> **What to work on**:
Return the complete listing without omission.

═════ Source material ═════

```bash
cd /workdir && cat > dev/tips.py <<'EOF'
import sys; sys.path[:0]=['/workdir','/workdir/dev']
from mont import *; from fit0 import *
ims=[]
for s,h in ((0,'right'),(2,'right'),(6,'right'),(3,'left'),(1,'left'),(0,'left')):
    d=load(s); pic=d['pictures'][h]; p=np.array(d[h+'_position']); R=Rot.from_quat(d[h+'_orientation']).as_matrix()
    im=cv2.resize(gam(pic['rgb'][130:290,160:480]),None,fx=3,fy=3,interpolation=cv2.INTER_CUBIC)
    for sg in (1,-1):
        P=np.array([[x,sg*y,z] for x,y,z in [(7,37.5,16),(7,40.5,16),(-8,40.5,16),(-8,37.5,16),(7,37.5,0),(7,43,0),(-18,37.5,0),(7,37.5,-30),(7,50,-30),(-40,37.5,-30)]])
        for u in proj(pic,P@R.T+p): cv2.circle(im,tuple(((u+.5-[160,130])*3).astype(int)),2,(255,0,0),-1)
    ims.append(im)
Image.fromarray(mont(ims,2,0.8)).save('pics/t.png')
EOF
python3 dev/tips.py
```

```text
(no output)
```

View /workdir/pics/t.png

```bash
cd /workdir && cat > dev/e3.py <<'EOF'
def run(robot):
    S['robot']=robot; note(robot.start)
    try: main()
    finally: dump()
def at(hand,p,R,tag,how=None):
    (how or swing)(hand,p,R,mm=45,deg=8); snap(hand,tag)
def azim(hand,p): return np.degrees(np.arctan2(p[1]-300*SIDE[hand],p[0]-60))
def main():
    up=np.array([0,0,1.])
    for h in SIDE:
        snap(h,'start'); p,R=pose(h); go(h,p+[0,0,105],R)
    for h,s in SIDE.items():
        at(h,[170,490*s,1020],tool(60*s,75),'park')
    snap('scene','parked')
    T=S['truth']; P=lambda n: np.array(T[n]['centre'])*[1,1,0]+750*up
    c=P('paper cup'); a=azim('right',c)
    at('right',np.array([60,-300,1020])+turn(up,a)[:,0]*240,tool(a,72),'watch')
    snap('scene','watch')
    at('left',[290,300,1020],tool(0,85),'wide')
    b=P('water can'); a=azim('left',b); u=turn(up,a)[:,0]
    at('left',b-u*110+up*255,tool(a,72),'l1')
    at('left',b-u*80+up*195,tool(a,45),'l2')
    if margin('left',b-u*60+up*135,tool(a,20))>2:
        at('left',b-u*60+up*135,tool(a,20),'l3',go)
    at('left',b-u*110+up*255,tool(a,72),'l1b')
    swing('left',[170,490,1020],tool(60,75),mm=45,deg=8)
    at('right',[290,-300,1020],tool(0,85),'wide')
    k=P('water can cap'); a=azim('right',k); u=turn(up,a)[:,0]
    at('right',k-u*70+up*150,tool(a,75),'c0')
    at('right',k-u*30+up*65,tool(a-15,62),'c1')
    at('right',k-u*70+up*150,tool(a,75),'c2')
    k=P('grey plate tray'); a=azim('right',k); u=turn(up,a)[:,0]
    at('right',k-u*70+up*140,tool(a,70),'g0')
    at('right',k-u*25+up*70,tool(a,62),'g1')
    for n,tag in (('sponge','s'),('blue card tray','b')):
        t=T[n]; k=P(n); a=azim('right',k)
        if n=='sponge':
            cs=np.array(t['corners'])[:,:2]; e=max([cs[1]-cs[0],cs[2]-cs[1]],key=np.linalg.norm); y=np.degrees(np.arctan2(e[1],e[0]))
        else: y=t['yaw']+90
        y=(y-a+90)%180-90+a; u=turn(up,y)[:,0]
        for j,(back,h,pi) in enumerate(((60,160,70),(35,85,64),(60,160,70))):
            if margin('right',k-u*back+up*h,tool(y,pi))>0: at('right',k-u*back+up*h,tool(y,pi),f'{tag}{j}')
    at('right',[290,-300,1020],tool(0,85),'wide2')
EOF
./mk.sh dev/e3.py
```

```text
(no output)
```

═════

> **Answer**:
```bash
cd /workdir && cat > dev/tips.py <<'EOF'
import sys; sys.path[:0]=['/workdir','/workdir/dev']
from mont import *; from fit0 import *
ims=[]
for s,h in ((0,'right'),(2,'right'),(6,'right'),(3,'left'),(1,'left'),(0,'left')):
    d=load(s); pic=d['pictures'][h]; p=np.array(d[h+'_position']); R=Rot.from_quat(d[h+'_orientation']).as_matrix()
    im=cv2.resize(gam(pic['rgb'][130:290,160:480]),None,fx=3,fy=3,interpolation=cv2.INTER_CUBIC)
    for sg in (1,-1):
        P=np.array([[x,sg*y,z] for x,y,z in [(7,37.5,16),(7,40.5,16),(-8,40.5,16),(-8,37.5,16),(7,37.5,0),(7,43,0),(-18,37.5,0),(7,37.5,-30),(7,50,-30),(-40,37.5,-30)]])
        for u in proj(pic,P@R.T+p): cv2.circle(im,tuple(((u+.5-[160,130])*3).astype(int)),2,(255,0,0),-1)
    ims.append(im)
Image.fromarray(mont(ims,2,0.8)).save('pics/t.png')
EOF
python3 dev/tips.py
```

```text
(no output)
```

View /workdir/pics/t.png

```bash
cd /workdir && cat > dev/e3.py <<'EOF'
def run(robot):
    S['robot']=robot; note(robot.start)
    try: main()
    finally: dump()
def at(hand,p,R,tag,how=None):
    (how or swing)(hand,p,R,mm=45,deg=8); snap(hand,tag)
def azim(hand,p): return np.degrees(np.arctan2(p[1]-300*SIDE[hand],p[0]-60))
def main():
    up=np.array([0,0,1.])
    for h in SIDE:
        snap(h,'start'); p,R=pose(h); go(h,p+[0,0,105],R)
    for h,s in SIDE.items():
        at(h,[170,490*s,1020],tool(60*s,75),'park')
    snap('scene','parked')
    T=S['truth']; P=lambda n: np.array(T[n]['centre'])*[1,1,0]+750*up
    c=P('paper cup'); a=azim('right',c)
    at('right',np.array([60,-300,1020])+turn(up,a)[:,0]*240,tool(a,72),'watch')
    snap('scene','watch')
    at('left',[290,300,1020],tool(0,85),'wide')
    b=P('water can'); a=azim('left',b); u=turn(up,a)[:,0]
    at('left',b-u*110+up*255,tool(a,72),'l1')
    at('left',b-u*80+up*195,tool(a,45),'l2')
    if margin('left',b-u*60+up*135,tool(a,20))>2:
        at('left',b-u*60+up*135,tool(a,20),'l3',go)
    at('left',b-u*110+up*255,tool(a,72),'l1b')
    swing('left',[170,490,1020],tool(60,75),mm=45,deg=8)
    at('right',[290,-300,1020],tool(0,85),'wide')
    k=P('water can cap'); a=azim('right',k); u=turn(up,a)[:,0]
    at('right',k-u*70+up*150,tool(a,75),'c0')
    at('right',k-u*30+up*65,tool(a-15,62),'c1')
    at('right',k-u*70+up*150,tool(a,75),'c2')
    k=P('grey plate tray'); a=azim('right',k); u=turn(up,a)[:,0]
    at('right',k-u*70+up*140,tool(a,70),'g0')
    at('right',k-u*25+up*70,tool(a,62),'g1')
    for n,tag in (('sponge','s'),('blue card tray','b')):
        t=T[n]; k=P(n); a=azim('right',k)
        if n=='sponge':
            cs=np.array(t['corners'])[:,:2]; e=max([cs[1]-cs[0],cs[2]-cs[1]],key=np.linalg.norm); y=np.degrees(np.arctan2(e[1],e[0]))
        else: y=t['yaw']+90
        y=(y-a+90)%180-90+a; u=turn(up,y)[:,0]
        for j,(back,h,pi) in enumerate(((60,160,70),(35,85,64),(60,160,70))):
            if margin('right',k-u*back+up*h,tool(y,pi))>0: at('right',k-u*back+up*h,tool(y,pi),f'{tag}{j}')
    at('right',[290,-300,1020],tool(0,85),'wide2')
EOF
./mk.sh dev/e3.py
```

```text
(no output)
```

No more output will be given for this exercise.